L’aéroport de Nice au cœur de tensions
Au cœur des crispations notamment, l’accès à l’aéroport Nice Côte d’Azur pour les taxis et véhicules de grande remise monégasques.
Les chauffeurs français pestant régulièrement d’avoir un accès limité et trop onéreux (vignettes) à Monaco, là où leurs homologues monégasques bénéficieraient de plus de largesse à l’aéroport de Nice.

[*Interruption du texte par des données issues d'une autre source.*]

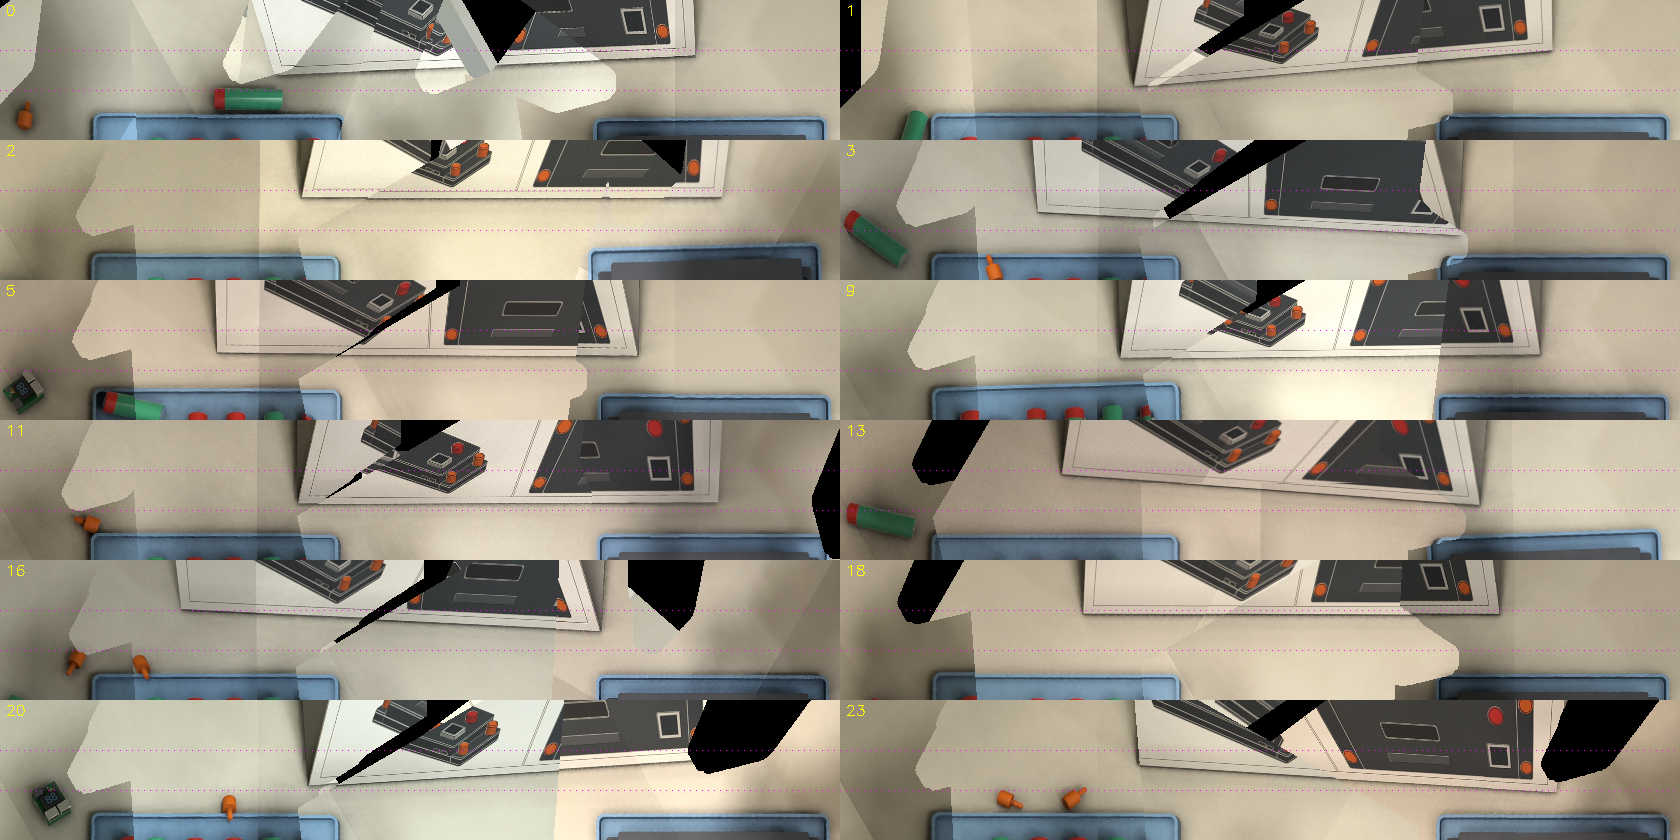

Défendant la corporation monégasque, le gouvernement princier a rappelé fin mars que la Principauté est actionnaire à 10% de l’aéroport Nice Côte d’Azur, par lequel transite une clientèle d’affaires souvent en direction de Monaco. Demandant l’octroi de 20 macarons pour les taxis monégasques, soit le même quota de vignettes accordé aux chauffeurs français pour travailler à Monaco.
« Un dispositif équilibré et pérenne, au service des clients »
Ce vendredi soir, gouvernement princier et Préfecture des Alpes-Maritimes ont donc annoncé avoir trouvé un accord « permettant aux professionnels du transport de personnes de travailler sur les deux territoires ».
« Ce dispositif est le fruit de nombreux échanges entre toutes les parties, y compris avec les représentants des professionnels de part et d’autre de la frontière.
Cet accord illustre également le travail mené par les autorités monégasques et françaises, dont l’objectif est de faciliter l’activité économique en répondant au mieux aux besoins des clients, tout en respectant les intérêts de tous les acteurs concernés. Compte tenu de l’accroissement du volume d’activité d’ores et déjà amorcé par le calendrier événementiel, ce dispositif sera mis en œuvre dans les plus prochains jours et fera l’objet d’une publication au prochain Journal de Monaco. »
Trois points essentiels de l’accord
Le gouvernement monégasque précise trois points importants à Monaco-Matin ce vendredi soir.
La charte a été rédigée et signée entre taxis et VTC français et véhicules de grande remise monégasques
Il y aura une « correspondance » entre les vignettes accordées aux taxis français pour évoluer à Monaco et les macarons remis aux chauffeurs de Monaco pour accéder aux zones réservées à l’aéroport Nice Côte d’Azur
Le dispositif ne se résumera pas à la haute saison mais sera valable « toute l’année »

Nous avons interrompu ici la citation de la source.